He looked at her, some sort of realisation in his eyes. ‘You have not buried your father.’
She turned away from him and looked to the Castle. ‘Of course I did.’ She remembered it all. They had brought the body home in a sealed, stone coffin. The funeral mass was said on a bright summer day, with the sea breeze wafting into the church and ruffling the black cloth covering the bier. ‘You were there.’
‘But his effigy is unfinished.’
A stark accusation of what she had left undone. She winced. She had allowed grief to interfere with her duty. You have not buried him. She had not buried either of them.
There should be a carved image of her father and her mother, side by side, as if they had been turned to stone in death. It was her duty to see it completed.
To honour them both.
Her mother had begun work on her father’s effigy, soon after he died. She chose the stone, had it shipped all the way from the Tutbury quarry, and selected a sculptor, one of the best alabaster men from Nottingham.
And when the man arrived, her mother had spread his sketches on the table, but Cecily could barely see them through her tears.
Her mother sighed. I can see you are not yet ready. Her tone, sharp. Go. I will look at them first.
And so, while Cecily stared at the sea and took long walks along the cliffs, her mother was left to sort through the choices so she could give the sculptor approval to begin.
Peter the Mason was a careful man. The work proceeded slowly, or so her mother said. Cecily refused to look.

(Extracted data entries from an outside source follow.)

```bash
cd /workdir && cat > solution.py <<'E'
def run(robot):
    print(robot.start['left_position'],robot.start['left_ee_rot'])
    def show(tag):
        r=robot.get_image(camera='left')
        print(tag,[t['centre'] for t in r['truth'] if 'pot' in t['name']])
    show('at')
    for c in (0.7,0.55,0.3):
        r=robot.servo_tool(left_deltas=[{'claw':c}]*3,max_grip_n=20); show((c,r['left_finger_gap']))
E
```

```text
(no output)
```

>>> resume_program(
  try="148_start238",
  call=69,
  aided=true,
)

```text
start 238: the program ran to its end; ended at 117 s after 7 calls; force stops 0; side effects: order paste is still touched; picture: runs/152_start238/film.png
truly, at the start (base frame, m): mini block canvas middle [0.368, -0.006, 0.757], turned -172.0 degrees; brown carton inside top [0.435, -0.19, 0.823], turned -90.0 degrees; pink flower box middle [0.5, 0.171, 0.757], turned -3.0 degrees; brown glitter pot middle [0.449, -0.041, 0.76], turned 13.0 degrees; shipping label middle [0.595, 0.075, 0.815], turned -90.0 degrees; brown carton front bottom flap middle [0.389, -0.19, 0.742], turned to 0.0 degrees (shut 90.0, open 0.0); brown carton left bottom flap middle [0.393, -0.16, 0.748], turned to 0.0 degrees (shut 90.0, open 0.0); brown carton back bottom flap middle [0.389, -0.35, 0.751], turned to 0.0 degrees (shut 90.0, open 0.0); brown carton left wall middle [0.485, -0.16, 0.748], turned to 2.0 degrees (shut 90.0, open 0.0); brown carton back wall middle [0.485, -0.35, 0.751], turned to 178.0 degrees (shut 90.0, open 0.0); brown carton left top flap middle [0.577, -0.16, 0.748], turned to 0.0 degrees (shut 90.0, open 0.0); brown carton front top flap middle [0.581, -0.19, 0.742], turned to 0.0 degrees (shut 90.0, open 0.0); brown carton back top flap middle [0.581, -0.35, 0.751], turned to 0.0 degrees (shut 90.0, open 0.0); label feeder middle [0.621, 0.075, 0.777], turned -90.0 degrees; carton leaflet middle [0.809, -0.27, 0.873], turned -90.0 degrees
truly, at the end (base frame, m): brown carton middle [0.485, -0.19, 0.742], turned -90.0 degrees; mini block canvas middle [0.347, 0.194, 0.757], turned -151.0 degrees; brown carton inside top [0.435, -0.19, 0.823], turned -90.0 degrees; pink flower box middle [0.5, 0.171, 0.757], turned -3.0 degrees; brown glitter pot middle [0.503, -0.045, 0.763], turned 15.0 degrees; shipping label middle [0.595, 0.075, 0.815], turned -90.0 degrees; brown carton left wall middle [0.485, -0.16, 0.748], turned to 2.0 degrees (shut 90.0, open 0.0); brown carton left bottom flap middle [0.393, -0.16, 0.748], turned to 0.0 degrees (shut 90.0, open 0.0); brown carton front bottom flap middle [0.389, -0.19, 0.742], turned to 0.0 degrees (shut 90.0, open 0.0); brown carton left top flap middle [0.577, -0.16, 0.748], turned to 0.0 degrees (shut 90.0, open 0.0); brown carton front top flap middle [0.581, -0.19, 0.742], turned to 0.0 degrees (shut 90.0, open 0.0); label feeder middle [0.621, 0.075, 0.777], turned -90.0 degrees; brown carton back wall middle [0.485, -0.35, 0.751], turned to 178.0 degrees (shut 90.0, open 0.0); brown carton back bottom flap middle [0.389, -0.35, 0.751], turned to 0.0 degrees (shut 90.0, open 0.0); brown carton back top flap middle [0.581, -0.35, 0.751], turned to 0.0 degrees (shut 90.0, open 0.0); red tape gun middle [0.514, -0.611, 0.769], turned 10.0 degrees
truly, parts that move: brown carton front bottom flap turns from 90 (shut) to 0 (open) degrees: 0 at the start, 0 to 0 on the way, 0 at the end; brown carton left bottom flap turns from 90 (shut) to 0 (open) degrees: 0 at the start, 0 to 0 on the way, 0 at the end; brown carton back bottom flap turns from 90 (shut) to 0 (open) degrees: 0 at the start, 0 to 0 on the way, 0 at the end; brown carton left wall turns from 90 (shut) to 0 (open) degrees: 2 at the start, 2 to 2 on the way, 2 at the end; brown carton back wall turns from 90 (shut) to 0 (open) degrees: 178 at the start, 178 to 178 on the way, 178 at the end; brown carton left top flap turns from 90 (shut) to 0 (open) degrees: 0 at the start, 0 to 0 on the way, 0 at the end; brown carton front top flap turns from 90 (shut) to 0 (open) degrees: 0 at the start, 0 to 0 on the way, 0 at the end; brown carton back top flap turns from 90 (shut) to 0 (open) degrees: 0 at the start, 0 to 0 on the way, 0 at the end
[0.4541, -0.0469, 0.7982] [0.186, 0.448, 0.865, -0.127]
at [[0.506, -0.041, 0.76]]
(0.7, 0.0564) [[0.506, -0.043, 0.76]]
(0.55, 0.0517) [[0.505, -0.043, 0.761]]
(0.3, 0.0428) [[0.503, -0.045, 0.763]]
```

And then, early in this year, nearly three years after her father’s death, her mother said the carving was all but complete. Shortly after, she had ridden on a boar hunt again for the first time since the earl’s death. Left with the rest of the court, smiling again at last.
And never came back.
The grief that had just begun to ebb smothered Cecily again, worse this time. She, who had been expected to take command, to make decisions, could not face the cold stone. She put aside the sculptor’s sketches of her mother’s effigy. She had not picked them up again.
Disgraceful weakness. Unworthy of a Countess of Losford.
But that was not the excuse she gave to Gilbert. ‘The king needed the sculptor. You know that.’ Indeed, for the last several years, there had scarcely been a stone cutter or a carpenter to be found beyond Windsor’s walls. The king had called them all to work on the renovations and punished any man who sought to pay the workmen enough for them to leave their work on the palace. ‘I loaned the sculptor to the king.’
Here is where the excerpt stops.